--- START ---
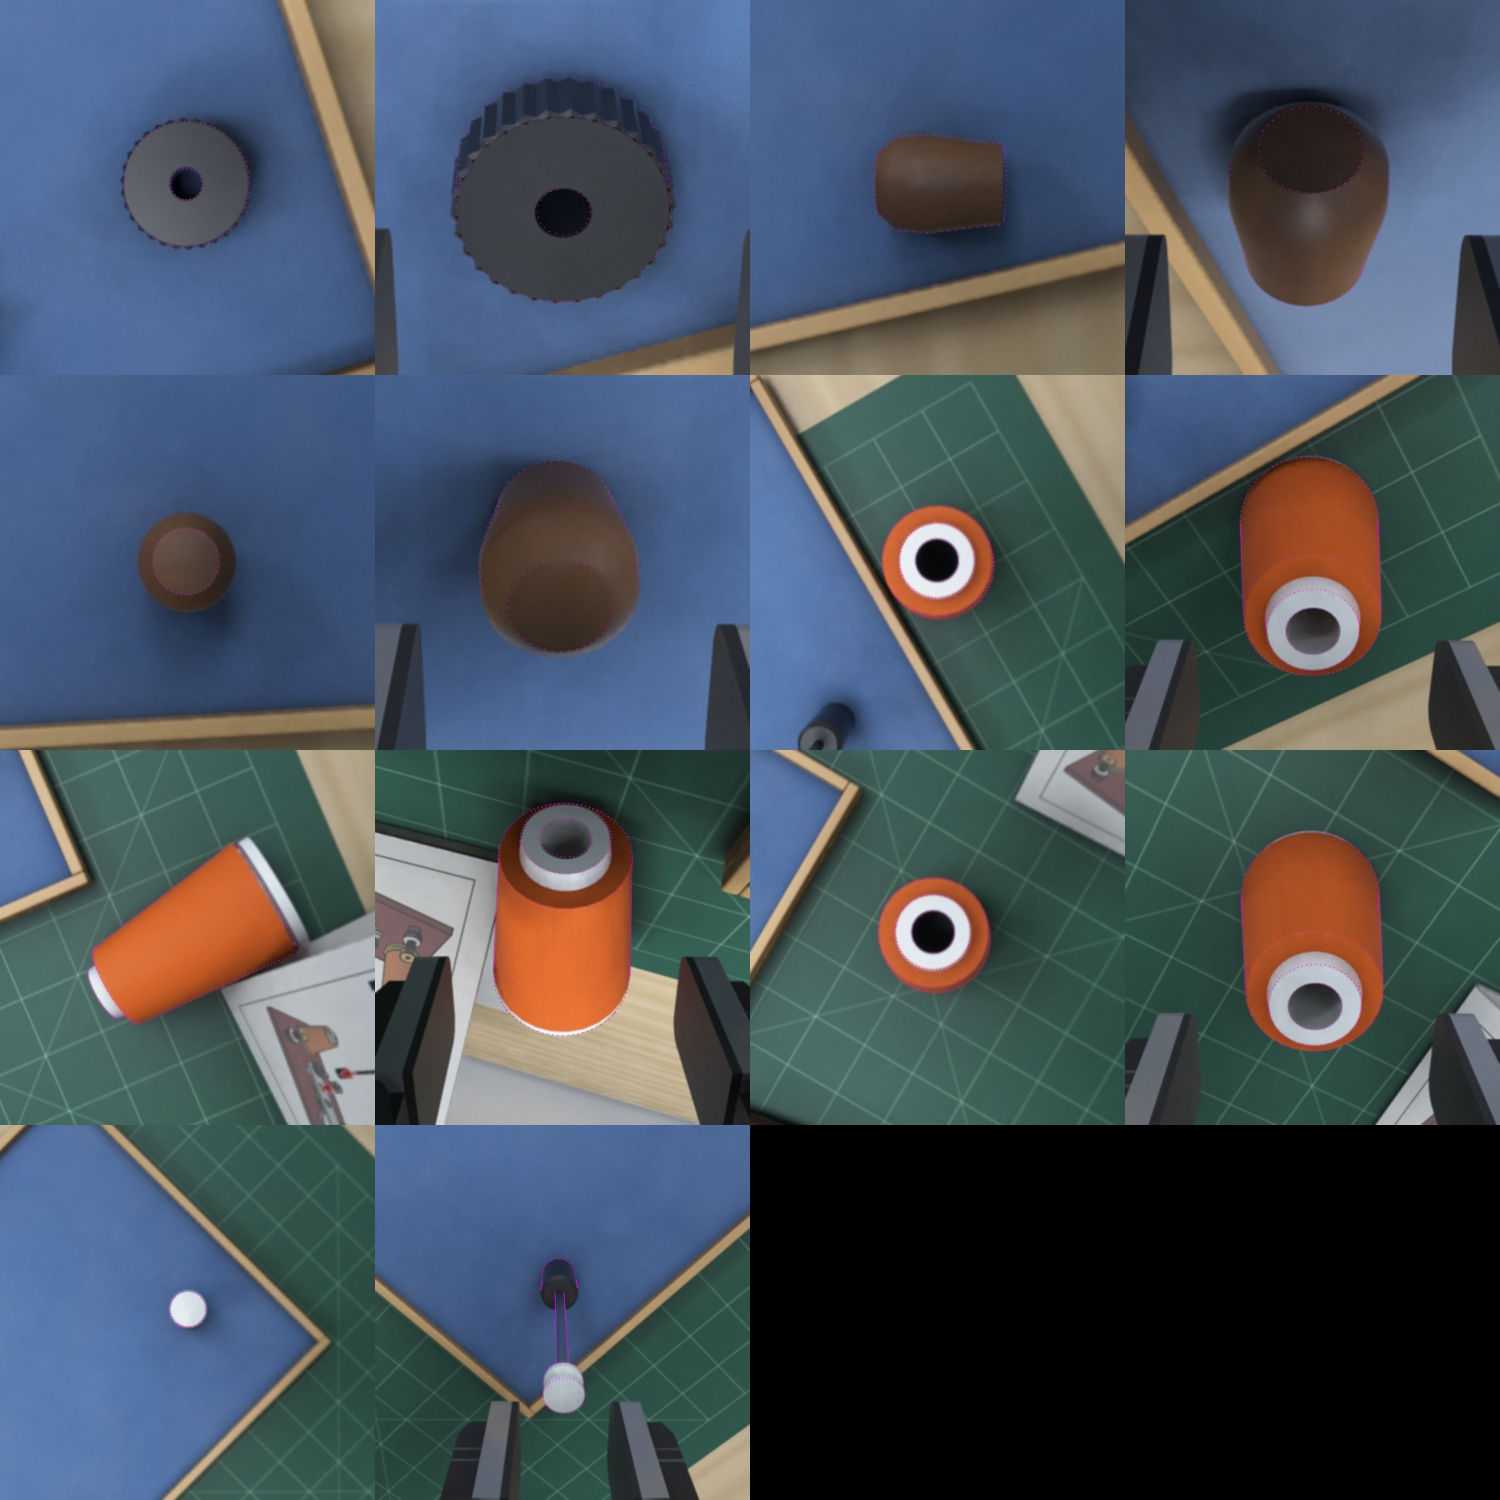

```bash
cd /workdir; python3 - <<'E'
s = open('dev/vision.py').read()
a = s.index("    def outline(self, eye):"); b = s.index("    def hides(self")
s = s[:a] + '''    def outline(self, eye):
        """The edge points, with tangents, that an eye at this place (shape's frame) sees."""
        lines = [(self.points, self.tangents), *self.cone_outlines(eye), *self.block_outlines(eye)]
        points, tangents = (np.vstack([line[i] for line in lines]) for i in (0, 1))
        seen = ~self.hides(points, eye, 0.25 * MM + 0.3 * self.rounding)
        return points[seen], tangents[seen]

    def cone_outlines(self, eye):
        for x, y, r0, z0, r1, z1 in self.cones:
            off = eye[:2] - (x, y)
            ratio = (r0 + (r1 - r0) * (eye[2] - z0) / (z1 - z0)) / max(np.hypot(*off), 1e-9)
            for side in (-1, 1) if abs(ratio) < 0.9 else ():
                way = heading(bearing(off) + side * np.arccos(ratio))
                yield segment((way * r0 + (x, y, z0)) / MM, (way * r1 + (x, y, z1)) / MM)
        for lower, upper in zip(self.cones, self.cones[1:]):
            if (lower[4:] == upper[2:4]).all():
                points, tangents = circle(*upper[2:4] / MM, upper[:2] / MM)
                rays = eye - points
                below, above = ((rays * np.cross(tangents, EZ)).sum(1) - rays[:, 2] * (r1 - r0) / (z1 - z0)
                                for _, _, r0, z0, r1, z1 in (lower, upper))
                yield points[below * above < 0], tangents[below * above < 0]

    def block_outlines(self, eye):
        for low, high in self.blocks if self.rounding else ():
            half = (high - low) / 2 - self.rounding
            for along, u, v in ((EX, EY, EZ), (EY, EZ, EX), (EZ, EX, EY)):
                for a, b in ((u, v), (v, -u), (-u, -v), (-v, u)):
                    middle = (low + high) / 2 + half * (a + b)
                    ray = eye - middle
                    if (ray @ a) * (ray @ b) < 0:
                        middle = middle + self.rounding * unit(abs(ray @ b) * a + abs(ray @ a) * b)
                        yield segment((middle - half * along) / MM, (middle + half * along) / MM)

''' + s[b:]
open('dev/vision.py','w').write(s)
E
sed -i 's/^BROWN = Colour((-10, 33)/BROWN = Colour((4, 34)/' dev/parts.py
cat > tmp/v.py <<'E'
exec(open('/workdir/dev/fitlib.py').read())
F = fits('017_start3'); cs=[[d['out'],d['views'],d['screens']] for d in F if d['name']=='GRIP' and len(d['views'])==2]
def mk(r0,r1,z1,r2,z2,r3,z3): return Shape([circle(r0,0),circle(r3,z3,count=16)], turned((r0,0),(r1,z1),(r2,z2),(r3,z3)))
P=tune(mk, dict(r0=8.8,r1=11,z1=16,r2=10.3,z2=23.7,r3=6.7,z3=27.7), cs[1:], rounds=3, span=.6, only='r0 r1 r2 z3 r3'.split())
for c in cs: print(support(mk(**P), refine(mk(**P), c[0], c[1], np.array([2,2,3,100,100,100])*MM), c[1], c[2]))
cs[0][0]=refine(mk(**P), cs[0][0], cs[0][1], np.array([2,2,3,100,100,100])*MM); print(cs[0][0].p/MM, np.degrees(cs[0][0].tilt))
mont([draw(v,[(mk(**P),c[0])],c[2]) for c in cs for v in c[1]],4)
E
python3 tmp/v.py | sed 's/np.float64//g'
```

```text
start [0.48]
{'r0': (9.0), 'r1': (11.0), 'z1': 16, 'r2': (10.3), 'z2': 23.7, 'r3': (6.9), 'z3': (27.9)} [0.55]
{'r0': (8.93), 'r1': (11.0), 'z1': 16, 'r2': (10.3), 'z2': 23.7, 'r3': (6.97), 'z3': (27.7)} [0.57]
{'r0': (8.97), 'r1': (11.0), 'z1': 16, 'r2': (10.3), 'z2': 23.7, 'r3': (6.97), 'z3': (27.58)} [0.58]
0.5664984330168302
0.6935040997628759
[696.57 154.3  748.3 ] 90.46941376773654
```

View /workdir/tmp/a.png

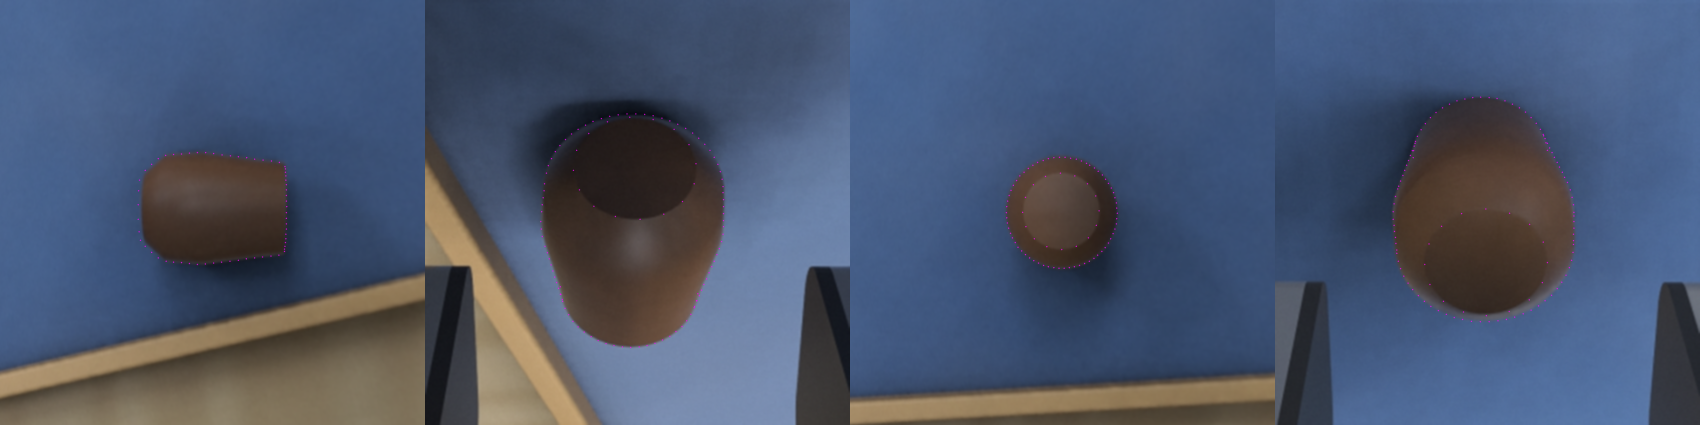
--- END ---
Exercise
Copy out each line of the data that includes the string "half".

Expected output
            half = (high - low) / 2 - self.rounding
                    middle = (low + high) / 2 + half * (a + b)
                        yield segment((middle - half * along) / MM, (middle + half * along) / MM)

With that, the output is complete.